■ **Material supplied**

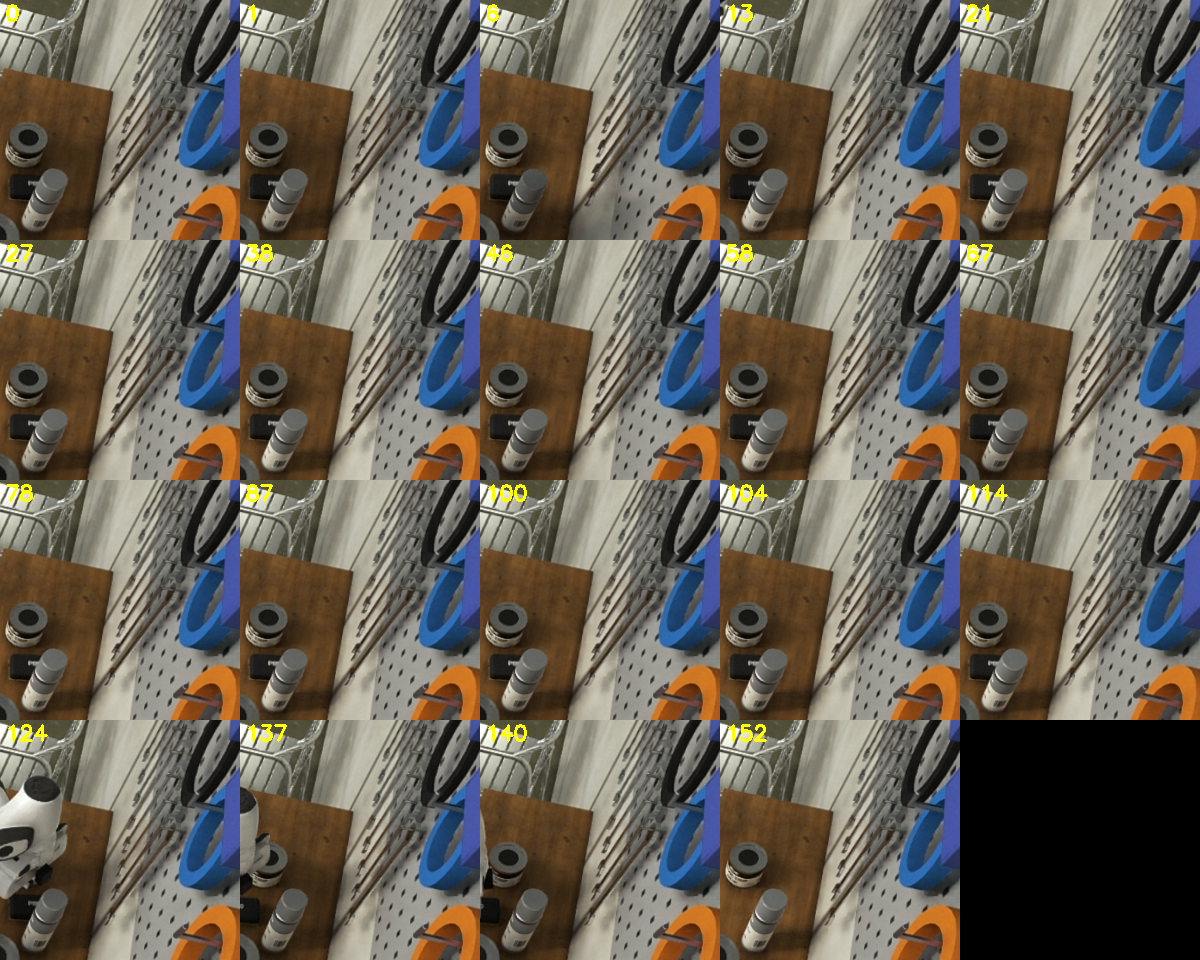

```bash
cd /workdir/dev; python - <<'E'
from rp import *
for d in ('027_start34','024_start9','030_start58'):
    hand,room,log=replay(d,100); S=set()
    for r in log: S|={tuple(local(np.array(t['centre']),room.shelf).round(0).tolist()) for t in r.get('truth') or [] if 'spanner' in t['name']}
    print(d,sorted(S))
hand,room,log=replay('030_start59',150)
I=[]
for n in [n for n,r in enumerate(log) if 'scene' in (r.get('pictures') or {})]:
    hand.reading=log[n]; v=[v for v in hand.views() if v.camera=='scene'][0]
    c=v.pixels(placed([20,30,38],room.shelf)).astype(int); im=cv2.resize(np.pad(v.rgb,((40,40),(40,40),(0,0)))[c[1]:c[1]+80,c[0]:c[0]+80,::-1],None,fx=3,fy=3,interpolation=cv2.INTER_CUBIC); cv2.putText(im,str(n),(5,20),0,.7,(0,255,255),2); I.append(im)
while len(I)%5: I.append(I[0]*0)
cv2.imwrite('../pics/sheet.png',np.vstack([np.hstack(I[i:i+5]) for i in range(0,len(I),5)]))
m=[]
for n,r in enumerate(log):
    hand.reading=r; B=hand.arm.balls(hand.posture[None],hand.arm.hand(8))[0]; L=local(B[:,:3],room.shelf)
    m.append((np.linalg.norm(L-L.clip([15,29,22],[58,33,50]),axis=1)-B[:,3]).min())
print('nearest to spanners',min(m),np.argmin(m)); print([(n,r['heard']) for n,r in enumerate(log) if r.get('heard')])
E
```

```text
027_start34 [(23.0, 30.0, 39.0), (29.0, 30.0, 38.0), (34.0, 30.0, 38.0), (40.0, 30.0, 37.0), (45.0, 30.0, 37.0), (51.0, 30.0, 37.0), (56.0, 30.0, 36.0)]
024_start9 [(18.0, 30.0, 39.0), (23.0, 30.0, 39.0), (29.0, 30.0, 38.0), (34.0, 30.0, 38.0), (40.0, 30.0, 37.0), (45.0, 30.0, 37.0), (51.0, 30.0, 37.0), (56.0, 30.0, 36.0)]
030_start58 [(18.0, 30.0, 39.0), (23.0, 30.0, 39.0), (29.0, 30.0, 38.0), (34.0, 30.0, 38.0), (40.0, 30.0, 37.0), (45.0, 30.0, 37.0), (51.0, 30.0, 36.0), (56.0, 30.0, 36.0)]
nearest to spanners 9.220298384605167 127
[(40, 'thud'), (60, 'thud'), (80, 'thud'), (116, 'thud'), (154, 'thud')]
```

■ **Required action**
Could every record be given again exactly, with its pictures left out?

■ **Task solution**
```bash
cd /workdir/dev; python - <<'E'
from rp import *
for d in ('027_start34','024_start9','030_start58'):
    hand,room,log=replay(d,100); S=set()
    for r in log: S|={tuple(local(np.array(t['centre']),room.shelf).round(0).tolist()) for t in r.get('truth') or [] if 'spanner' in t['name']}
    print(d,sorted(S))
hand,room,log=replay('030_start59',150)
I=[]
for n in [n for n,r in enumerate(log) if 'scene' in (r.get('pictures') or {})]:
    hand.reading=log[n]; v=[v for v in hand.views() if v.camera=='scene'][0]
    c=v.pixels(placed([20,30,38],room.shelf)).astype(int); im=cv2.resize(np.pad(v.rgb,((40,40),(40,40),(0,0)))[c[1]:c[1]+80,c[0]:c[0]+80,::-1],None,fx=3,fy=3,interpolation=cv2.INTER_CUBIC); cv2.putText(im,str(n),(5,20),0,.7,(0,255,255),2); I.append(im)
while len(I)%5: I.append(I[0]*0)
cv2.imwrite('../pics/sheet.png',np.vstack([np.hstack(I[i:i+5]) for i in range(0,len(I),5)]))
m=[]
for n,r in enumerate(log):
    hand.reading=r; B=hand.arm.balls(hand.posture[None],hand.arm.hand(8))[0]; L=local(B[:,:3],room.shelf)
    m.append((np.linalg.norm(L-L.clip([15,29,22],[58,33,50]),axis=1)-B[:,3]).min())
print('nearest to spanners',min(m),np.argmin(m)); print([(n,r['heard']) for n,r in enumerate(log) if r.get('heard')])
E
```

```text
027_start34 [(23.0, 30.0, 39.0), (29.0, 30.0, 38.0), (34.0, 30.0, 38.0), (40.0, 30.0, 37.0), (45.0, 30.0, 37.0), (51.0, 30.0, 37.0), (56.0, 30.0, 36.0)]
024_start9 [(18.0, 30.0, 39.0), (23.0, 30.0, 39.0), (29.0, 30.0, 38.0), (34.0, 30.0, 38.0), (40.0, 30.0, 37.0), (45.0, 30.0, 37.0), (51.0, 30.0, 37.0), (56.0, 30.0, 36.0)]
030_start58 [(18.0, 30.0, 39.0), (23.0, 30.0, 39.0), (29.0, 30.0, 38.0), (34.0, 30.0, 38.0), (40.0, 30.0, 37.0), (45.0, 30.0, 37.0), (51.0, 30.0, 36.0), (56.0, 30.0, 36.0)]
nearest to spanners 9.220298384605167 127
[(40, 'thud'), (60, 'thud'), (80, 'thud'), (116, 'thud'), (154, 'thud')]
```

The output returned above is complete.